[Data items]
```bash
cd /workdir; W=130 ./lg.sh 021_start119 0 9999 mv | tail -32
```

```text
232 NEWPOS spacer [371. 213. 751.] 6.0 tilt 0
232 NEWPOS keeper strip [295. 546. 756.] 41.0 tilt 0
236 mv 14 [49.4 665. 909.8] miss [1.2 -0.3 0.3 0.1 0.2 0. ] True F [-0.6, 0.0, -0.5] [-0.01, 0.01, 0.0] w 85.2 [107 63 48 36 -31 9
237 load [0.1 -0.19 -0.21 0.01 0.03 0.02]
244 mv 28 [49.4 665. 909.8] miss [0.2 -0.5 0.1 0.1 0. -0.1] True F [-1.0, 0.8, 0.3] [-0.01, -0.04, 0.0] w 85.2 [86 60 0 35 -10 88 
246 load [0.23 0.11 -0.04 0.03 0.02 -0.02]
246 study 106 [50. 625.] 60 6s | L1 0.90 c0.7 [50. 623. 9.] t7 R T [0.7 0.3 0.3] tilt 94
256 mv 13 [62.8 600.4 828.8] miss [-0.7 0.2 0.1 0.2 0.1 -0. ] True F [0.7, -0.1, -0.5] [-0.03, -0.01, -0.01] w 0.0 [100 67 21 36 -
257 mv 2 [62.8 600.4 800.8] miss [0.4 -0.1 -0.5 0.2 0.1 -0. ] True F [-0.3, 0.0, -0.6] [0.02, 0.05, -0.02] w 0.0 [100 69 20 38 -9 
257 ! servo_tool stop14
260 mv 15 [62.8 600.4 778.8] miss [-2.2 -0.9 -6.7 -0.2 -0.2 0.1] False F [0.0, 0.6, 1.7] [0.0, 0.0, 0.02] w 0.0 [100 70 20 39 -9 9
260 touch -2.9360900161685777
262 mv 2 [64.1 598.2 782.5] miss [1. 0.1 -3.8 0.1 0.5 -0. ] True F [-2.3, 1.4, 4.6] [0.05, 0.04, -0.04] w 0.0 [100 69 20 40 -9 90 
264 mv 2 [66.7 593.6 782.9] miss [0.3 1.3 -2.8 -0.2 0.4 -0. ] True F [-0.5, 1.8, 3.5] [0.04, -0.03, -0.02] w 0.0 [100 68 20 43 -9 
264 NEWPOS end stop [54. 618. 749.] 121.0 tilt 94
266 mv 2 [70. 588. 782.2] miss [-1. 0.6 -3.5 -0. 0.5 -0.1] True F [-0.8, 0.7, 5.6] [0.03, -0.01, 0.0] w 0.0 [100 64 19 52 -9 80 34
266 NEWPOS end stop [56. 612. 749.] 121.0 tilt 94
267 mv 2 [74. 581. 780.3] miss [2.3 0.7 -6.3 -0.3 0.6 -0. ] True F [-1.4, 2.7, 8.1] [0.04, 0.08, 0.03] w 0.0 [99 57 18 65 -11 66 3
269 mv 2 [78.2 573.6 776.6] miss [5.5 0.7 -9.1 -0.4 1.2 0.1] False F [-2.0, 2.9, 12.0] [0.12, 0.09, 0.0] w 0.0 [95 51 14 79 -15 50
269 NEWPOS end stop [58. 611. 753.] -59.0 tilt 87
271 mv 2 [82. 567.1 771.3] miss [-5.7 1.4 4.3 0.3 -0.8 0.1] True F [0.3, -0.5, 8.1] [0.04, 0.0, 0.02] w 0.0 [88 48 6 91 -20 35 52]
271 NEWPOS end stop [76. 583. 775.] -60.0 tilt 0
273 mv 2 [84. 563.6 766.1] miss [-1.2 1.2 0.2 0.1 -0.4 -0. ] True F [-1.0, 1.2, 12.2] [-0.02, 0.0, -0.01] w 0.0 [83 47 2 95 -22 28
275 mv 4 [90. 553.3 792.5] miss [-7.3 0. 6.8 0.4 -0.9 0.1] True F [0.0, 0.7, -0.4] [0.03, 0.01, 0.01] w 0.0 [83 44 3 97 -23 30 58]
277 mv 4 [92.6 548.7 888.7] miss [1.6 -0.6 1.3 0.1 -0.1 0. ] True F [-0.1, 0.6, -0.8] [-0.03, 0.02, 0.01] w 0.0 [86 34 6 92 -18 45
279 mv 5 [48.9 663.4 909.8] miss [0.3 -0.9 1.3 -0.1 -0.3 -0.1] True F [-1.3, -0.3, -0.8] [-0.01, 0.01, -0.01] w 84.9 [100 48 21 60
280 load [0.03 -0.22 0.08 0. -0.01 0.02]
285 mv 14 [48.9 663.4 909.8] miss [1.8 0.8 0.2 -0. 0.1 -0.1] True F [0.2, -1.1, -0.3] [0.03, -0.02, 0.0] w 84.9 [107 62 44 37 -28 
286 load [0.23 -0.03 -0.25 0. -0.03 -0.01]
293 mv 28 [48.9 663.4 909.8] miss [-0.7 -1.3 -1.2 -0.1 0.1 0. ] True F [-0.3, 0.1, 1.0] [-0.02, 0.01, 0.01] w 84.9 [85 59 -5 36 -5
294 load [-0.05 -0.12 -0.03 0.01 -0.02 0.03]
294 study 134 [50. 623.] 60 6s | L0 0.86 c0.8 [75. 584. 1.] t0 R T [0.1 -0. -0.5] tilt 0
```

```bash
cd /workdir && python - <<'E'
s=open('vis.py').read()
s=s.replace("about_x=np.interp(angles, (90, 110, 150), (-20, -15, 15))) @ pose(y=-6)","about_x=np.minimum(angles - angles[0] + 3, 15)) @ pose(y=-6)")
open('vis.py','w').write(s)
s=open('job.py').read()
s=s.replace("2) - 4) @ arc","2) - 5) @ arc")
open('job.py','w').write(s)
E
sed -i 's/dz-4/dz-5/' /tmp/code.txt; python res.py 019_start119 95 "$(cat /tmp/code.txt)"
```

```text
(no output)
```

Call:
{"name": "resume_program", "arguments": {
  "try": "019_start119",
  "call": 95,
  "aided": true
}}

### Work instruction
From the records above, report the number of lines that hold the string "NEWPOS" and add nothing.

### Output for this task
6